One day I will write a full review and in-depth story about my lifelong favorite movie, Hocus Pocus. As one of very few family friendly Halloween-themed movies that existed in my childhood, I’m sure you can imagine the depths of what it’s always meant to me.

But for today, I’d like to just talk about a funny little fact. 

Anyone who’s seen the movie likely remembers the scene when eight-year-old Dani Dennison, after having dragged her poor older brother Max around trick-or-treating for most of the evening, decides to get smart with a group of teenage bullies from Max’s school. 

The band of bullies is led by two delinquents named Jay and Ice (née Ernie) and their idea of Halloween fun is smashing pumpkins and taking candy from the kiddos. Rather than going the long way around, as Max suggests, Dani decides she’s going to walk right through the middle of their mischief, and the Ice demands she pay a toll of “ten chocolate bars, no licorice” in order to pass them.  But it’s what Jay says next that became the subject of much contemplation for years to come.


From my first viewing of the movie, and for probably thousands of viewings onward, I heard Jay’s line as “Don’t bounce your sack!” 

Even as a child I found the statement bizarre and tried to analyze it, eventually coming to the conclusion that he was basically trying to tell Dani not to try hiding the candy behind her back, thus making her sack bounce.

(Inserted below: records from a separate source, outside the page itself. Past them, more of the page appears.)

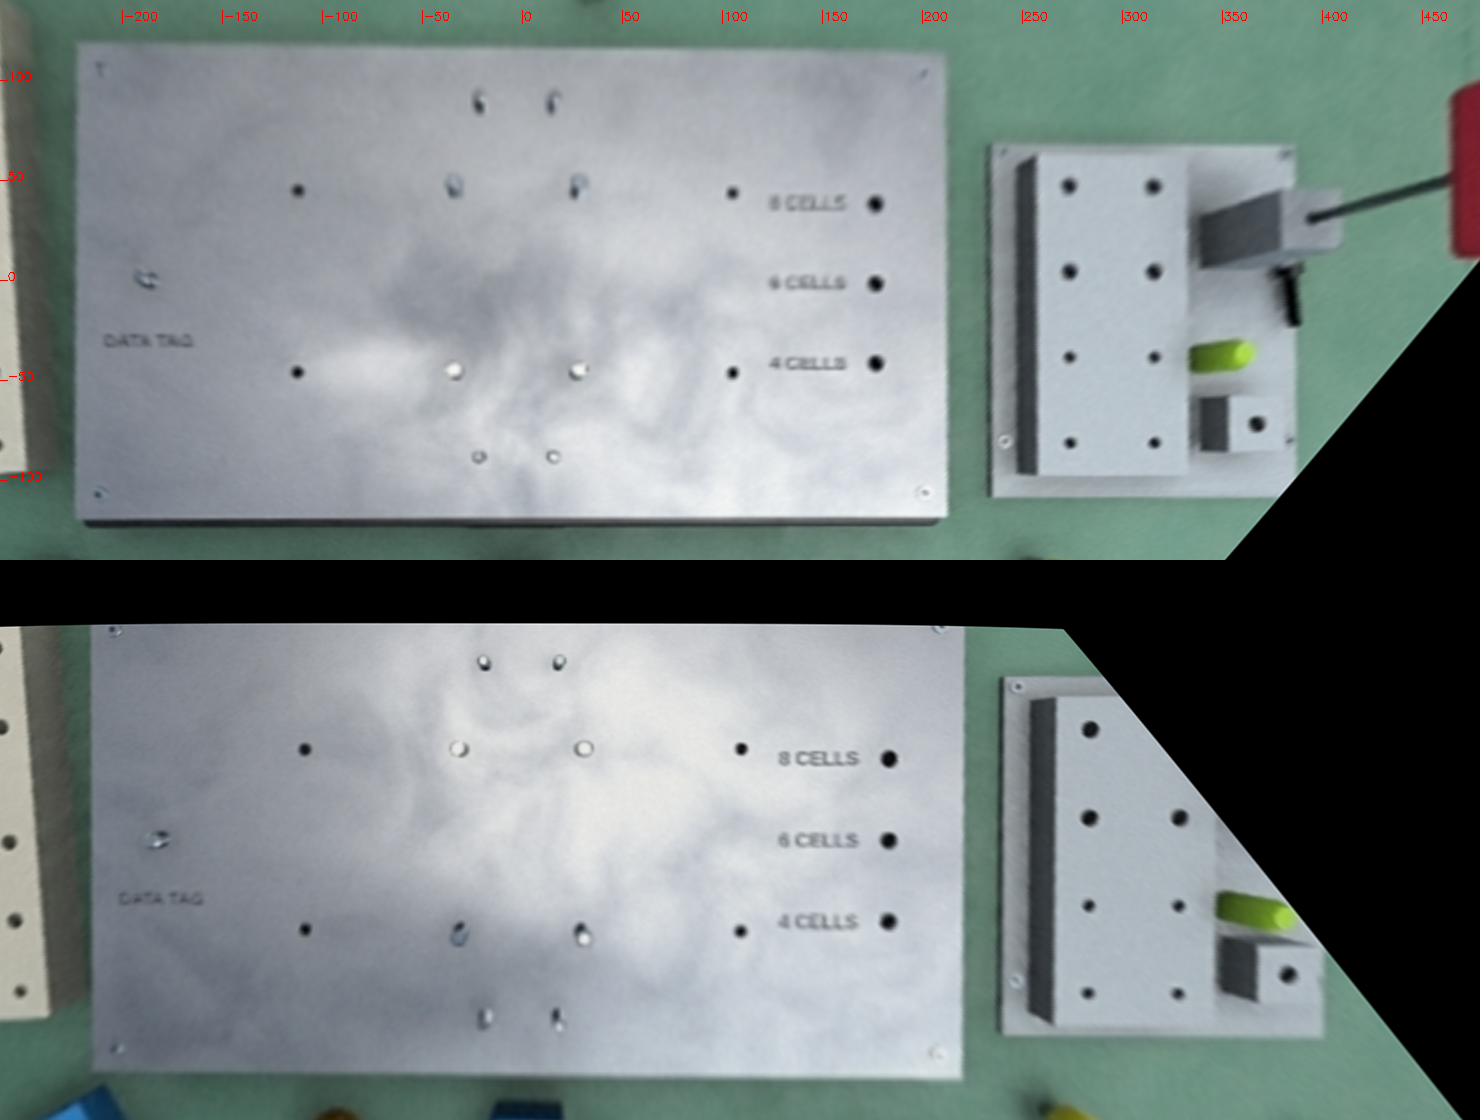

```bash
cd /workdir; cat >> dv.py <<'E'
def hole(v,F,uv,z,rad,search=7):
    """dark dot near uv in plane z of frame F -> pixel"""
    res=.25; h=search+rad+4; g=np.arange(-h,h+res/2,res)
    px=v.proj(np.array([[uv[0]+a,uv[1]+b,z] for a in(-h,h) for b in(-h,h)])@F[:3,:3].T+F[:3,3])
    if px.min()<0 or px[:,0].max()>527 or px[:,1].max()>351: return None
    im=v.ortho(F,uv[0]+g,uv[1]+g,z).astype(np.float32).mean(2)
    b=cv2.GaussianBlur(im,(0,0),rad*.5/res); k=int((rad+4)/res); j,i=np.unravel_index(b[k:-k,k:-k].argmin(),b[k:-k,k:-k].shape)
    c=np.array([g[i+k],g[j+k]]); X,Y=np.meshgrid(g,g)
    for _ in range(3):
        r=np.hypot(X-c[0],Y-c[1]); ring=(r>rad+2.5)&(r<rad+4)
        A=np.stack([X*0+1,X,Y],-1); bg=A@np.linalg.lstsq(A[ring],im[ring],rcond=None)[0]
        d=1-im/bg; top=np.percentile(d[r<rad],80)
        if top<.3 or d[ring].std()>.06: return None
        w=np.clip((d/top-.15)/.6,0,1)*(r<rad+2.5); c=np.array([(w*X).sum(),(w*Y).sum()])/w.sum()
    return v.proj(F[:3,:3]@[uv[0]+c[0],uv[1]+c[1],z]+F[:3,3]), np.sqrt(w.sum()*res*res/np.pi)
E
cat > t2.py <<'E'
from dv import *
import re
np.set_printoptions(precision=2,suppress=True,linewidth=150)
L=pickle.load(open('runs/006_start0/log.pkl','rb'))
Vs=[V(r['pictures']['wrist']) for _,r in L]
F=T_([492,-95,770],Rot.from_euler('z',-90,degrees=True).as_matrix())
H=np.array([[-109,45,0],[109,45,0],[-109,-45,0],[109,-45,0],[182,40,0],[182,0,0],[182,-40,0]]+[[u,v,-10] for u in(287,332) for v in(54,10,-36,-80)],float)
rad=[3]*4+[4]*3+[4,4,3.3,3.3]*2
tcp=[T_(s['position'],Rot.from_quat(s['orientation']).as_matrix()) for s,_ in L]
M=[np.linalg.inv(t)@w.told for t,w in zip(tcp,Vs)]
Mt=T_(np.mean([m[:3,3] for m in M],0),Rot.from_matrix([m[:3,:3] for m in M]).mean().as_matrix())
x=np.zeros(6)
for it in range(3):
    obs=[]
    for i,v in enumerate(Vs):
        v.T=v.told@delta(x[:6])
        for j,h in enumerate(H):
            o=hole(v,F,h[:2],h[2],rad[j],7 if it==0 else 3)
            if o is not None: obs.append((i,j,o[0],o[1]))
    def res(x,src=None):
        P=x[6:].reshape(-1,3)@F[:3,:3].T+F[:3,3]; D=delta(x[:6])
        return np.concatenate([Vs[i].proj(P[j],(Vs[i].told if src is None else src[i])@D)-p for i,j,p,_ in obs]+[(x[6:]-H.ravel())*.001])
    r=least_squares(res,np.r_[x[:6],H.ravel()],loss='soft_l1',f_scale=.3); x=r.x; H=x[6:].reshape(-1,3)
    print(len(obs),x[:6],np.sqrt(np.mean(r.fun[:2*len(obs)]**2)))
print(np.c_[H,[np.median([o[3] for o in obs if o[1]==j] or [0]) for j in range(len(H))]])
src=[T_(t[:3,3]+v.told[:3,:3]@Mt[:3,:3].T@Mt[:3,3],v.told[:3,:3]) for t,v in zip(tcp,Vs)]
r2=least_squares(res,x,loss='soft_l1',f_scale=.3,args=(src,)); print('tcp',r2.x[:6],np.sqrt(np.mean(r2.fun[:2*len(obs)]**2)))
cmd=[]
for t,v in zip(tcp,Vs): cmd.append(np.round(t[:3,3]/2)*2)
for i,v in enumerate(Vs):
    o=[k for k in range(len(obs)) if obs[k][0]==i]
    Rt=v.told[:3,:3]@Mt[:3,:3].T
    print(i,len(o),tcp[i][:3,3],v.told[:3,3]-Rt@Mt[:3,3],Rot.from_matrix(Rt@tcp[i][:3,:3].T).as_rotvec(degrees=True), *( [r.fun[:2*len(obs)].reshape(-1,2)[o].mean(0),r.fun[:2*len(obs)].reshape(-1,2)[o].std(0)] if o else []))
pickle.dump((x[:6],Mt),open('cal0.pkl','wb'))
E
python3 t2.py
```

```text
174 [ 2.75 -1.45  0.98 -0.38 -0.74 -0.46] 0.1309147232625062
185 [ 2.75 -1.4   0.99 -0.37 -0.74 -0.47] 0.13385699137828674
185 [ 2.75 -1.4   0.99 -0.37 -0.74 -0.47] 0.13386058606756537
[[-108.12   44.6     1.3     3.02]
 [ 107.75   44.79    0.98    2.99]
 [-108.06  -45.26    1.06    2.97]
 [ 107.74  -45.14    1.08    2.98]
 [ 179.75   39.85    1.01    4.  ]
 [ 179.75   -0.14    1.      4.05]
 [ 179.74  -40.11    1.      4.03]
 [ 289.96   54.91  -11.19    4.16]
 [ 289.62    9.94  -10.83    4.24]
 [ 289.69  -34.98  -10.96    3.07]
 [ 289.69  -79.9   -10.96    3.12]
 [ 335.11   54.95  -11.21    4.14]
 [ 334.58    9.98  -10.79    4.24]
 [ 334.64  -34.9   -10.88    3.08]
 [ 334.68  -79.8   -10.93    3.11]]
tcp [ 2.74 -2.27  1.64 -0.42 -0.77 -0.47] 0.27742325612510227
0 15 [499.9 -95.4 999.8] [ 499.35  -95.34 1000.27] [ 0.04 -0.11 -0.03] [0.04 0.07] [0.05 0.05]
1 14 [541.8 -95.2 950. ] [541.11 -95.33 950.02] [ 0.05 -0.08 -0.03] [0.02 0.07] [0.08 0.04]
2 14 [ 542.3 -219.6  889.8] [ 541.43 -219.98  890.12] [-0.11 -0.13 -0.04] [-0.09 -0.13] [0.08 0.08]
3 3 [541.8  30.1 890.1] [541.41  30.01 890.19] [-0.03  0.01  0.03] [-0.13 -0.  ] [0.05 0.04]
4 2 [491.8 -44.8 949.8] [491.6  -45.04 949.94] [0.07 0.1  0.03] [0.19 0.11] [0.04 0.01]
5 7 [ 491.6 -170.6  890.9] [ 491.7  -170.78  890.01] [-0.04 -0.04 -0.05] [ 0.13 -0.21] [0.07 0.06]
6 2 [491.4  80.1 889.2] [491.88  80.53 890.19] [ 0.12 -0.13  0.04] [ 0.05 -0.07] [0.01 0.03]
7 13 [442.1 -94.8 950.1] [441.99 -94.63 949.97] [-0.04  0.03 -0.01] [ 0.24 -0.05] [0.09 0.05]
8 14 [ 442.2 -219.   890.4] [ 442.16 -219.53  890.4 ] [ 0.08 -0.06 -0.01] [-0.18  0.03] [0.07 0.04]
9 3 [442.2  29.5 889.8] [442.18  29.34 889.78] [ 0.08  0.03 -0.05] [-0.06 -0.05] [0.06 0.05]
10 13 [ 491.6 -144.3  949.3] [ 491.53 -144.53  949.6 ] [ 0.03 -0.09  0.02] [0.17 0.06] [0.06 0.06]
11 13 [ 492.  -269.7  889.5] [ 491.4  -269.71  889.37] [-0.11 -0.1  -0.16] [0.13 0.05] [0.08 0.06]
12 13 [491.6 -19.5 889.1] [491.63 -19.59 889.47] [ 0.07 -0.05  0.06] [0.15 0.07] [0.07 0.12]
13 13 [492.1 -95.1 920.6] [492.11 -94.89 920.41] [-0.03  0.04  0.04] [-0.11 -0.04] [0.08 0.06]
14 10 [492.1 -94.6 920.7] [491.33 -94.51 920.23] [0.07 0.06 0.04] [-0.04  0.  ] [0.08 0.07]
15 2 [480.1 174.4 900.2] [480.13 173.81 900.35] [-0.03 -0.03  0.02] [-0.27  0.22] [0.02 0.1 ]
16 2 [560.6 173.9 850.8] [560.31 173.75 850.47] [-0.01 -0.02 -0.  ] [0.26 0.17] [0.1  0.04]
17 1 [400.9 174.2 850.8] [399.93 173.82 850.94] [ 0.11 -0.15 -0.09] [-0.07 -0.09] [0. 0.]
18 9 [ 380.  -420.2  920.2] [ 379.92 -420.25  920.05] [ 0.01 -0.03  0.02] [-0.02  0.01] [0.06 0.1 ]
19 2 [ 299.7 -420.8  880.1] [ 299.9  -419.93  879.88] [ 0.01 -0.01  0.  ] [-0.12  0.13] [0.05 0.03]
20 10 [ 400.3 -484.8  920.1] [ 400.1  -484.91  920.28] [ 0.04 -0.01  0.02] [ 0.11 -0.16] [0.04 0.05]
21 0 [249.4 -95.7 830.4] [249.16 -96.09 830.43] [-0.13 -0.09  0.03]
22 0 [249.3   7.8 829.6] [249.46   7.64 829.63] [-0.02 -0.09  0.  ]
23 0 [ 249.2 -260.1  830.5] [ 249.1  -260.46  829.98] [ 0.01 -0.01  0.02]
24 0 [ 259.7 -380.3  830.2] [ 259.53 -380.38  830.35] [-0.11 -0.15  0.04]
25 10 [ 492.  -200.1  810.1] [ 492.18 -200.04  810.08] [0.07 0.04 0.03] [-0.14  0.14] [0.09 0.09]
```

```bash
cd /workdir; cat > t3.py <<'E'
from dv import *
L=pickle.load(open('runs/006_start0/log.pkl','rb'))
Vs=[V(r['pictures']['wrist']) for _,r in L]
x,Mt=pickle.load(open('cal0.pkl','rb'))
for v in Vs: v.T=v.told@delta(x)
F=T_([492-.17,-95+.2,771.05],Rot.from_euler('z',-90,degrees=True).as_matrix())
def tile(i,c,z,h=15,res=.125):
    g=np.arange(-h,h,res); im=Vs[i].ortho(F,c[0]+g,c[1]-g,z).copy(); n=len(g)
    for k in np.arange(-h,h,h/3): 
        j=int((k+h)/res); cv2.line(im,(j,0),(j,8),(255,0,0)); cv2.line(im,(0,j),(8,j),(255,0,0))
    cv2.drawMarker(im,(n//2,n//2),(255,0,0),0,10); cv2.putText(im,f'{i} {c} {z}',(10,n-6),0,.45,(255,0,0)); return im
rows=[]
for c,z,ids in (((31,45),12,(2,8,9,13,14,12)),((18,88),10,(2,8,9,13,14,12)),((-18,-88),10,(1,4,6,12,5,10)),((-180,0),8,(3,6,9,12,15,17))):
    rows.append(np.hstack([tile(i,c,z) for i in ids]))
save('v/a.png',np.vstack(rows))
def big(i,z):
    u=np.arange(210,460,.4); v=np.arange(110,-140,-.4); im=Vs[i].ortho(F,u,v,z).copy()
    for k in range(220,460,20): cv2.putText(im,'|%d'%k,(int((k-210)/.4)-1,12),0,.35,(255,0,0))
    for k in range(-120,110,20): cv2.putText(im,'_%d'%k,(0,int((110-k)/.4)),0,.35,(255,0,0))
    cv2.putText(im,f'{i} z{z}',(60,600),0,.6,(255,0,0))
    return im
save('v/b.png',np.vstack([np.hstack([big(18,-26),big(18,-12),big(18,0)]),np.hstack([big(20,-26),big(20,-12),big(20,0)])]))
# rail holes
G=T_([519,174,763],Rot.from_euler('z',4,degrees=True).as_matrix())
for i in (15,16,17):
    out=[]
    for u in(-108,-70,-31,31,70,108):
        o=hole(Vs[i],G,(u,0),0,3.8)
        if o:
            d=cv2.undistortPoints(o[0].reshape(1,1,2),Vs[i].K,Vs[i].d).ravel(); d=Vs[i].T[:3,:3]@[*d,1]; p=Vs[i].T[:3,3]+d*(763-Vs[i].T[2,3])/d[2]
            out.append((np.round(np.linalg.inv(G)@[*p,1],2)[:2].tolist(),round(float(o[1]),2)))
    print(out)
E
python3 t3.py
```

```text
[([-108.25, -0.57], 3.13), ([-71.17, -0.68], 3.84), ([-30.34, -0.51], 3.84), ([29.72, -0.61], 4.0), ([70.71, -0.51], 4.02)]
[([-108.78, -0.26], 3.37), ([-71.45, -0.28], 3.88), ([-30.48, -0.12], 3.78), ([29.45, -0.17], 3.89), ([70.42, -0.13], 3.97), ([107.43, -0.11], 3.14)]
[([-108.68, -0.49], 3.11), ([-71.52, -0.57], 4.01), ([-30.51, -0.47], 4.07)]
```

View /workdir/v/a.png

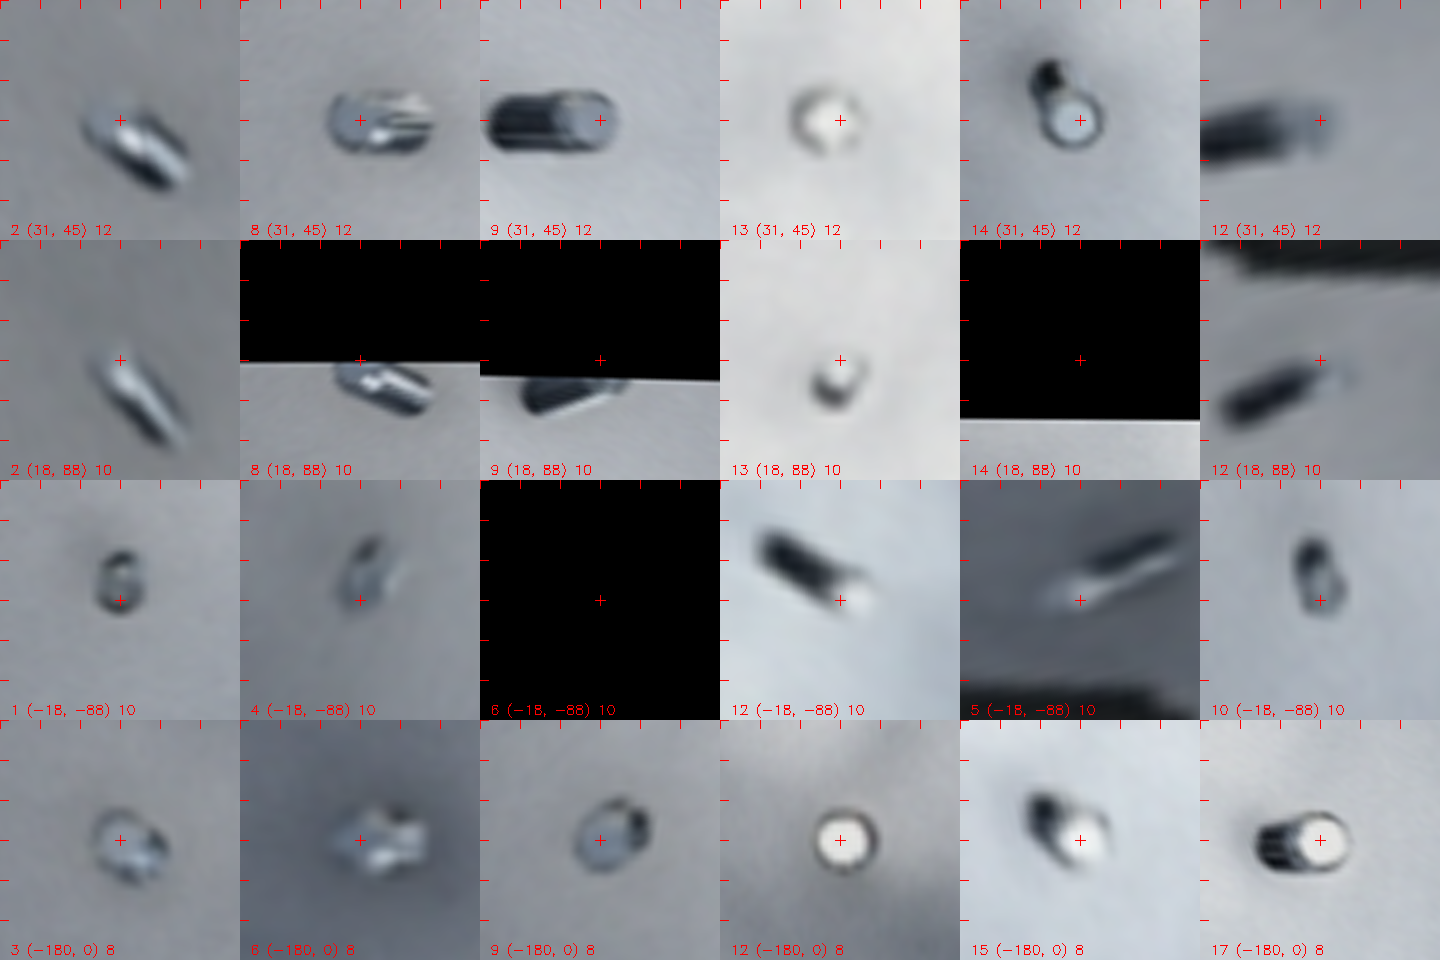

A little silly, but it made sense.

I can’t remember how I finally found out the truth, but it wasn’t until I was in my twenties that I discovered the line was not actually “don’t bounce your sack”, but “dump out your sack”! Obviously the latter makes infinitely more sense, both in the context of the scene and just in general, but to say my mind was blown is an absolute understatement. 

The hilarious thing is, since finding out what the line actually was, I will occasionally post my former mishearing on social media, and every time, a few people will comment saying they also heard the line as “don’t bounce your sack”! I’ve actually been the source of awakening for many Hocus Pocus fans over the past several years, and it’s always such a fun conversation to have. 

I’ve had people give me many explanations to what they believed “don’t bounce your sack” meant over the years. I’ve had people suggest that Jay was afraid that Dani would break a chocolate bar by making the sack bounce. I’ve had people say it was about not wearing a hole in the sack that would make the candy spill out. I think my favorite explanation is that it’s a similar phrase to “don’t have a cow”. Since finding out all of this, I can’t deny that I’ve used it in that context a few times.

So, are you among the Hocus Pocus fans who once contemplated how one would go about “bouncing their sack”? If you, what did you think it meant? Or have you always heard it as “dump out your sack” and think the rest of us are all crazy? (I must admit, I did feel a little stupid having never even considered that that could be the line, despite literally being able to recite this movie word for word by the time I hit my teens.) Are you just finding out now? Leave me a comment, I’d love to know!

Stay spooky, my friends. And for heaven’s sake, don’t bounce your sack!